С цитроновой начинкой

Аннабет Ройсс: литературный дневник

Да, родной, смеюсь и плачу… Плачу чаще, каждый день почти. Иногда плач сопровождается выкручивающей до последней слезы мукой, иногда — любовью и умилением.
В последнее время поэзия случается во сне, просыпаюсь с готовым стихотворением. Насчёт ружья: звучит не очень, ты действительно зарядил бы его и поставил бы у двери на всякий случай... Я не знала, что оно у тебя есть. Похоже на предупреждение.
На этой неделе служба снова не состоится. Насчёт молебна тоже не похоже… У меня тревожное чувство, что Господь выжидает, ждёт твоего решения, поэтому приостановил молитвы, ведь они начались и продолжаются в первую очередь ради тебя… И в то же время есть ощущение отдыха и собирания духовных сил перед чем-то крайне серьёзным и ответственным. Мне страшно, и поэтому я смеюсь, смехом защищаюсь от страха и ужаса, глядя в разверстую передо мной бездну.
Стихи на Пру выставлю по порядку, прямо из файла с вёрсткой. Беру те, что просятся сильнее остальных. Это если ты туда заглядываешь…
У меня у нас пекло, особенно в субботу, там вообще жуть какая-то, а мы прямо под крышей, которая за день до того разогревается, что можно на черепице яичницу жарить. Придётся врубить комнатный кондиционер и сидеть с ним в обнимку. Грустно.
Читаю новости.

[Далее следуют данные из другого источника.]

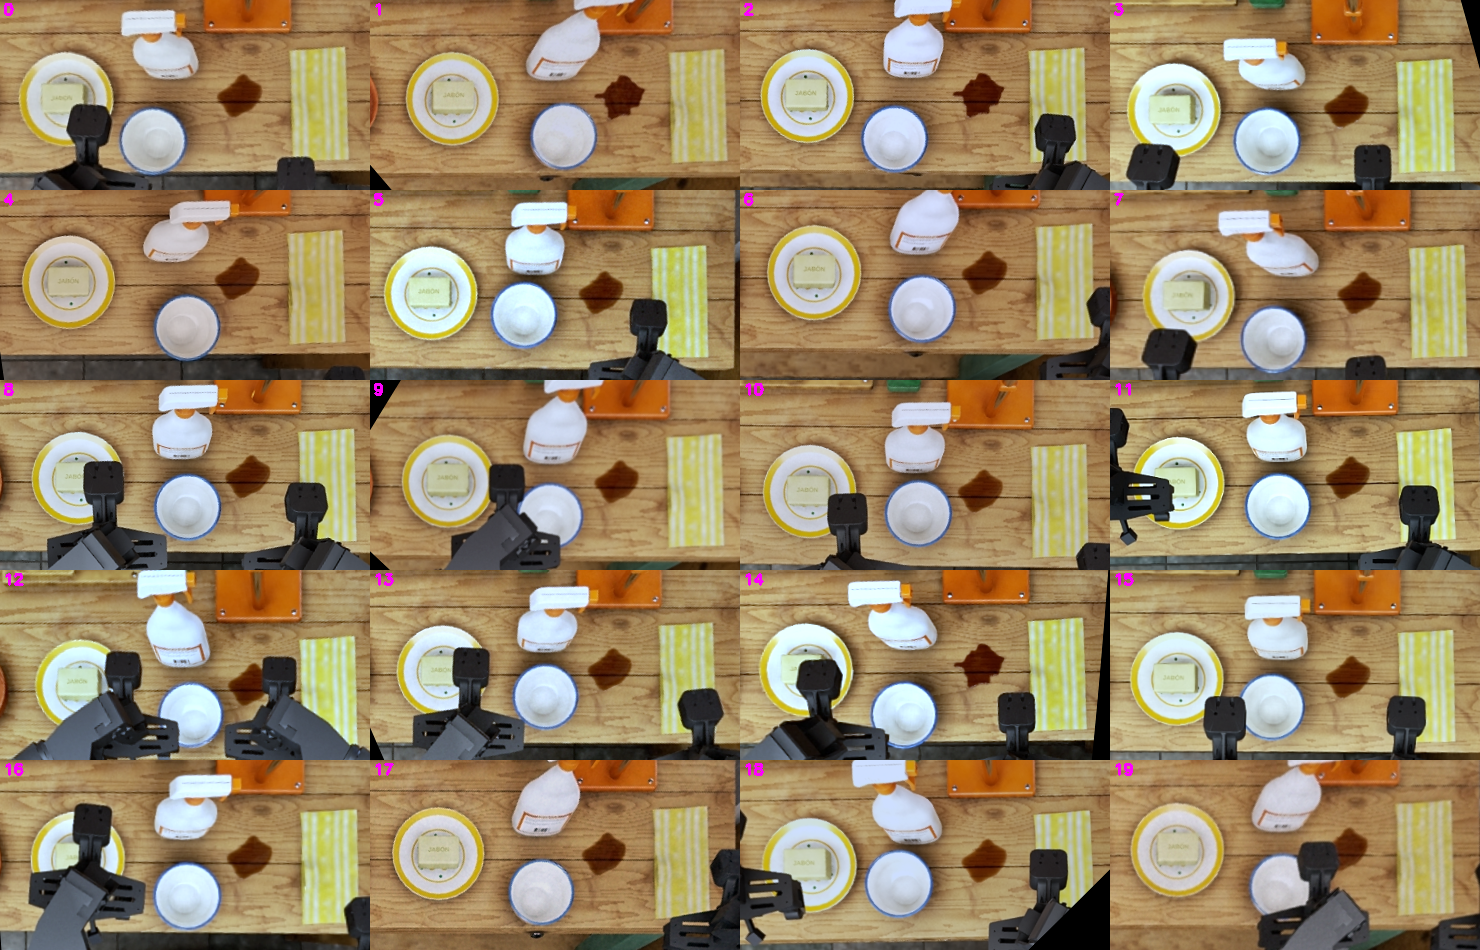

Выглядит это примерно так:
“Прошёл пик солнечной активности в текущем солнечном цикле” — ложные надежды, солнечная активность станет только нарастать, солнце расширяется, запущены вселенские механизмы уничтожения Земли, существовавшие от самого начала и ждавшие своего часа — он настал.
“Температура поверхности мирового океана приблизилась к историческому максимуму” — правда. Вода в морях и океанах уже никогда не остынет, а лишь будет нагреваться всё сильнее и сильнее, пока местами реально не закипит…
У меня перед глазами наша несчастная планета, летящая в космосе совсем близко от Солнца и теряющая атмосферу: облачные языки, словно белое пламя, вырываются и исчезают в пустоте… Так жалко всё, так жалко…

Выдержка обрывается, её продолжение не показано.